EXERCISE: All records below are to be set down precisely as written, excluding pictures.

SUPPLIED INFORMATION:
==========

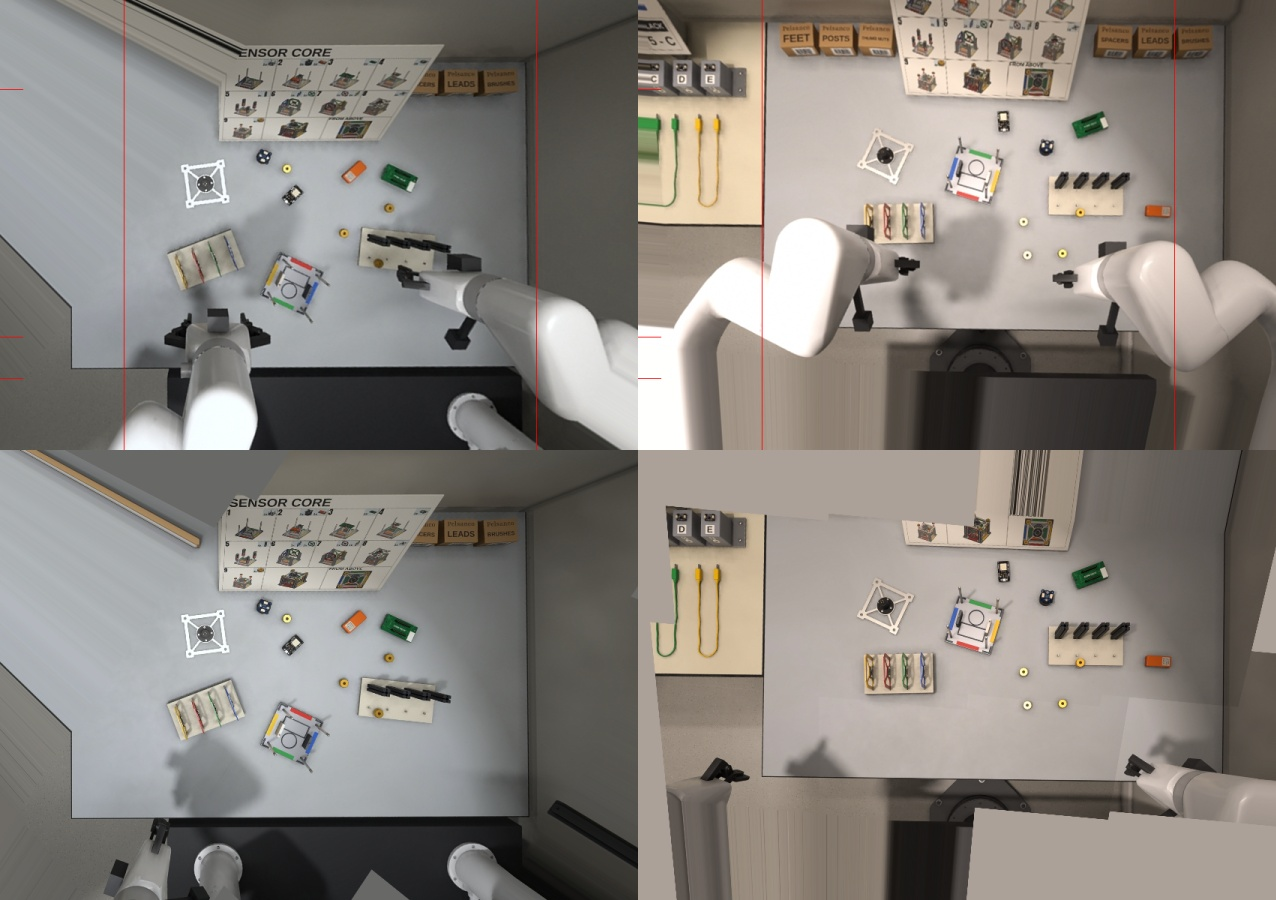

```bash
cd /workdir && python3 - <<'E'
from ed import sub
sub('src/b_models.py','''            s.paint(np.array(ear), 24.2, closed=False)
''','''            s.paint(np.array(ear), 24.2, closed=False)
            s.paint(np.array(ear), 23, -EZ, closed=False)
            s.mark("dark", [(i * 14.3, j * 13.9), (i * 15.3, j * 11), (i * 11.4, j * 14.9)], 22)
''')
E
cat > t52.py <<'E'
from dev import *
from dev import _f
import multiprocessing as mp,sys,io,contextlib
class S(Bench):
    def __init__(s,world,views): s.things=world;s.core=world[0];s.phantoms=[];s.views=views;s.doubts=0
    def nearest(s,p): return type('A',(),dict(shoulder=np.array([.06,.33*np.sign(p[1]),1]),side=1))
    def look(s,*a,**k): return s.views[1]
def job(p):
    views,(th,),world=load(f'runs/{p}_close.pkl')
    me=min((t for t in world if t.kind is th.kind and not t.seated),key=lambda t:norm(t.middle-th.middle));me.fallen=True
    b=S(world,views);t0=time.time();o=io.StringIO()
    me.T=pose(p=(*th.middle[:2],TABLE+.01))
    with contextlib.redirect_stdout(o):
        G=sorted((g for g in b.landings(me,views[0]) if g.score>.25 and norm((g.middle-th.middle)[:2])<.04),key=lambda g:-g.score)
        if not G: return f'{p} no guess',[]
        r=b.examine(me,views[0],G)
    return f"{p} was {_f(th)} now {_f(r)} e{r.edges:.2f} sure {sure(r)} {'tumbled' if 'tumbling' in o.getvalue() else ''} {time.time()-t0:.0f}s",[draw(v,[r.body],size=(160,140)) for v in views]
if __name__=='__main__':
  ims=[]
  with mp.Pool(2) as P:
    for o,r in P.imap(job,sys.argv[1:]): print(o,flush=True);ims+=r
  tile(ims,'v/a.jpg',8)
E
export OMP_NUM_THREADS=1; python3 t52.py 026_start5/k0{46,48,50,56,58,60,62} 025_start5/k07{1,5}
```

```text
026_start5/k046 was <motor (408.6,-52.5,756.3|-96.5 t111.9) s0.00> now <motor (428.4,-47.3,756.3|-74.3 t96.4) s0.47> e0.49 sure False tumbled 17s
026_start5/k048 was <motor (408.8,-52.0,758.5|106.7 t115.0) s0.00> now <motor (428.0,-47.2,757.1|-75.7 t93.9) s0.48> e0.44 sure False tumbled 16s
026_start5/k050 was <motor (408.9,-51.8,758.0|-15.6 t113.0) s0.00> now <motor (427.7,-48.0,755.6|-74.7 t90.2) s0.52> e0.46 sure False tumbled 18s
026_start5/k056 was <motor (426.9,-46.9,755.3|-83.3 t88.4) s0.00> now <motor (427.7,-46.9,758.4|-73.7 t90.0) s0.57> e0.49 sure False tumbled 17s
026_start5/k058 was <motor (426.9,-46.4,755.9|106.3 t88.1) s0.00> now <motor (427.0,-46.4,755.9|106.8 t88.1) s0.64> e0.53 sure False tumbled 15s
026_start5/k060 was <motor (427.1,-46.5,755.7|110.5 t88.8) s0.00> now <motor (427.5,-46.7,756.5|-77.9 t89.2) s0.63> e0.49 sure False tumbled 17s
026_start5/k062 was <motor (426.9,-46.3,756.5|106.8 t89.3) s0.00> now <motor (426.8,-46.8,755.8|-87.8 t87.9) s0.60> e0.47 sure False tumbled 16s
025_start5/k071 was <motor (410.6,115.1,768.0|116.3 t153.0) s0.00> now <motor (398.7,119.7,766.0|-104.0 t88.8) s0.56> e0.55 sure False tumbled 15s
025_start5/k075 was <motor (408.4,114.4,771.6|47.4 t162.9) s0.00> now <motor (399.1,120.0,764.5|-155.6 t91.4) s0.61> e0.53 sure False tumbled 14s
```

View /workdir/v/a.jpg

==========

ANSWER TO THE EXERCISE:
```bash
cd /workdir && python3 - <<'E'
from ed import sub
sub('src/b_models.py','''            s.paint(np.array(ear), 24.2, closed=False)
''','''            s.paint(np.array(ear), 24.2, closed=False)
            s.paint(np.array(ear), 23, -EZ, closed=False)
            s.mark("dark", [(i * 14.3, j * 13.9), (i * 15.3, j * 11), (i * 11.4, j * 14.9)], 22)
''')
E
cat > t52.py <<'E'
from dev import *
from dev import _f
import multiprocessing as mp,sys,io,contextlib
class S(Bench):
    def __init__(s,world,views): s.things=world;s.core=world[0];s.phantoms=[];s.views=views;s.doubts=0
    def nearest(s,p): return type('A',(),dict(shoulder=np.array([.06,.33*np.sign(p[1]),1]),side=1))
    def look(s,*a,**k): return s.views[1]
def job(p):
    views,(th,),world=load(f'runs/{p}_close.pkl')
    me=min((t for t in world if t.kind is th.kind and not t.seated),key=lambda t:norm(t.middle-th.middle));me.fallen=True
    b=S(world,views);t0=time.time();o=io.StringIO()
    me.T=pose(p=(*th.middle[:2],TABLE+.01))
    with contextlib.redirect_stdout(o):
        G=sorted((g for g in b.landings(me,views[0]) if g.score>.25 and norm((g.middle-th.middle)[:2])<.04),key=lambda g:-g.score)
        if not G: return f'{p} no guess',[]
        r=b.examine(me,views[0],G)
    return f"{p} was {_f(th)} now {_f(r)} e{r.edges:.2f} sure {sure(r)} {'tumbled' if 'tumbling' in o.getvalue() else ''} {time.time()-t0:.0f}s",[draw(v,[r.body],size=(160,140)) for v in views]
if __name__=='__main__':
  ims=[]
  with mp.Pool(2) as P:
    for o,r in P.imap(job,sys.argv[1:]): print(o,flush=True);ims+=r
  tile(ims,'v/a.jpg',8)
E
export OMP_NUM_THREADS=1; python3 t52.py 026_start5/k0{46,48,50,56,58,60,62} 025_start5/k07{1,5}
```

```text
026_start5/k046 was <motor (408.6,-52.5,756.3|-96.5 t111.9) s0.00> now <motor (428.4,-47.3,756.3|-74.3 t96.4) s0.47> e0.49 sure False tumbled 17s
026_start5/k048 was <motor (408.8,-52.0,758.5|106.7 t115.0) s0.00> now <motor (428.0,-47.2,757.1|-75.7 t93.9) s0.48> e0.44 sure False tumbled 16s
026_start5/k050 was <motor (408.9,-51.8,758.0|-15.6 t113.0) s0.00> now <motor (427.7,-48.0,755.6|-74.7 t90.2) s0.52> e0.46 sure False tumbled 18s
026_start5/k056 was <motor (426.9,-46.9,755.3|-83.3 t88.4) s0.00> now <motor (427.7,-46.9,758.4|-73.7 t90.0) s0.57> e0.49 sure False tumbled 17s
026_start5/k058 was <motor (426.9,-46.4,755.9|106.3 t88.1) s0.00> now <motor (427.0,-46.4,755.9|106.8 t88.1) s0.64> e0.53 sure False tumbled 15s
026_start5/k060 was <motor (427.1,-46.5,755.7|110.5 t88.8) s0.00> now <motor (427.5,-46.7,756.5|-77.9 t89.2) s0.63> e0.49 sure False tumbled 17s
026_start5/k062 was <motor (426.9,-46.3,756.5|106.8 t89.3) s0.00> now <motor (426.8,-46.8,755.8|-87.8 t87.9) s0.60> e0.47 sure False tumbled 16s
025_start5/k071 was <motor (410.6,115.1,768.0|116.3 t153.0) s0.00> now <motor (398.7,119.7,766.0|-104.0 t88.8) s0.56> e0.55 sure False tumbled 15s
025_start5/k075 was <motor (408.4,114.4,771.6|47.4 t162.9) s0.00> now <motor (399.1,120.0,764.5|-155.6 t91.4) s0.61> e0.53 sure False tumbled 14s
```

View /workdir/v/a.jpg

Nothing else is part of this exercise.